General characteristics
- Class & type: Type VIIB U-boat
- Displacement: 753 t (741 long tons) surfaced; 857 t (843 long tons) submerged;
- Length: 66.50 m (218 ft 2 in) o/a; 48.80 m (160 ft 1 in) pressure hull;
- Beam: 6.20 m (20 ft 4 in) o/a; 4.70 m (15 ft 5 in) pressure hull;
- Draught: 4.74 m (15 ft 7 in)
- Installed power: 2,800–3,200 PS (2,100–2,400 kW; 2,800–3,200 bhp) (diesels); 750 PS (550 kW; 740 shp) (electric);
- Propulsion: 2 shafts; 2 × diesel engines; 2 × electric motors;
- Speed: 17.9 knots (33.2 km/h; 20.6 mph) surfaced; 8 knots (15 km/h; 9.2 mph) submerged;
- Range: 8,700 nmi (16,112 km; 10,012 mi) at 10 knots (19 km/h; 12 mph) surfaced; 90 nmi (170 km; 100 mi) at 4 knots (7.4 km/h; 4.6 mph) submerged;
- Test depth: 230 m (750 ft).
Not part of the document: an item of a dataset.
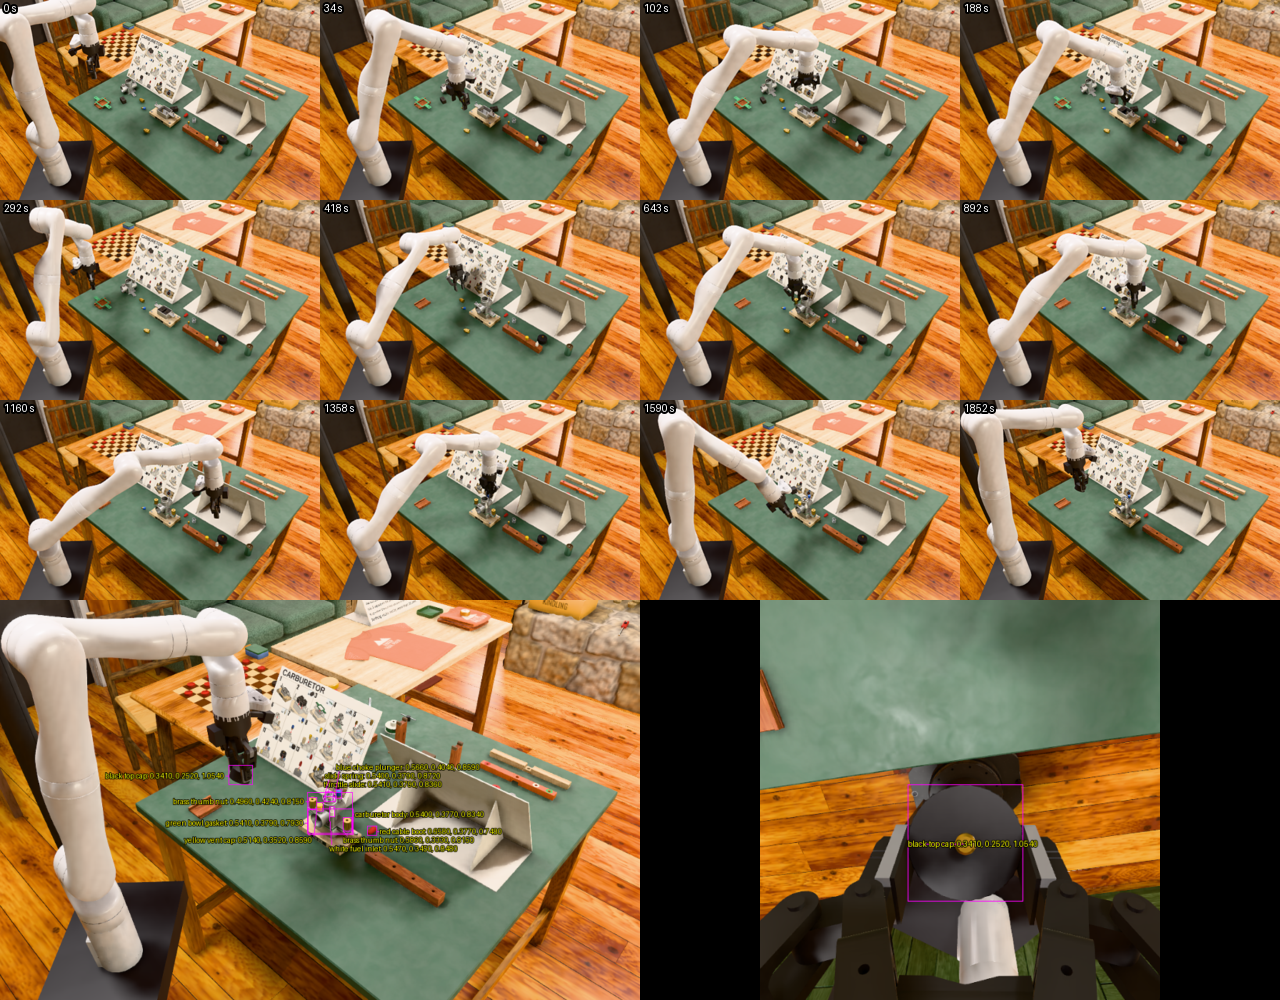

Calculated crush depth: 250–295 m (820–968 ft)
- Complement: 4 officers, 40–56 enlisted
- Sensors & processing systems: Gruppenhorchgerät
- Armament: 5 × 53.3 cm (21 in) torpedo tubes (four bow, one stern); 14 torpedoes or 26 TMA or 39 TMB mines; 1 × 8.8 cm SK C/35 naval gun with 220 rounds; 1 × 2 cm (0.79 in) C/30 anti-aircraft gun;

Service record
- Part of: 7th U-boat Flotilla; 22 April 1939 – 30 June 1941; 26th U-boat Flotilla ; 1 July 1941 – 31 March 1942; 21st U-boat Flotilla; 1 April 1942 – 31 October 1943;
- Identification codes: M 27 354
- Commanders: Oblt.z.S. / Kptlt. Herbert Schultze; 22 April 1939 – 20 May 1940; K.Kapt. Hans-Rudolf Rösing; 21 May – 3 September 1940; Kptlt. Heinrich Bleichrodt; 4 September – 16 December 1940; Kptlt. Herbert Schultze; 17 December – 27 July 1941; Oblt.z.S. Siegfried Atzinger; August 1941 – September 1942; Oblt.z.S. Diether Todenhagen; 26 September – October 1943;
- Operations: 12 patrols:; 1st patrol:; 19 August – 17 September 1939; 2nd patrol:; 4 – 25 October 1939; 3rd patrol:; 20 November – 20 December 1939; 4th patrol:; 24 January – 26 February 1940; 5th patrol:; 3 – 20 April 1940; 6th patrol:; 26 May – 29 June 1940; 7th patrol:; 7 – 28 August 1940; 8th patrol:; 8 – 25 September 1940; 9th patrol:; 5 – 27 October 1940; 10th patrol:; 20 January – 27 February 1941; 11th patrol:; 17 March – 8 April 1941; 12th patrol:; a. 22 May – 17 June 1941; b. 19 – 21 June 1941;
- Victories: 51 merchant ships sunk (306,874 GRT); 1 warship sunk (1,060 tons); 3 merchant ships damaged (20,480 GRT);

= German submarine U-48 (1939) =

German World War II submarine

German submarine U-48 was a Type VIIB U-boat of Nazi Germany's Kriegsmarine during World War II, and the most successful that was commissioned. During her two years of active service, U-48 sank 52 ships for a total of 306,874 GRT and 1,060 tons; she also damaged three more for a total of 20,480 GRT over twelve war patrols conducted during the opening stages of the Battle of the Atlantic.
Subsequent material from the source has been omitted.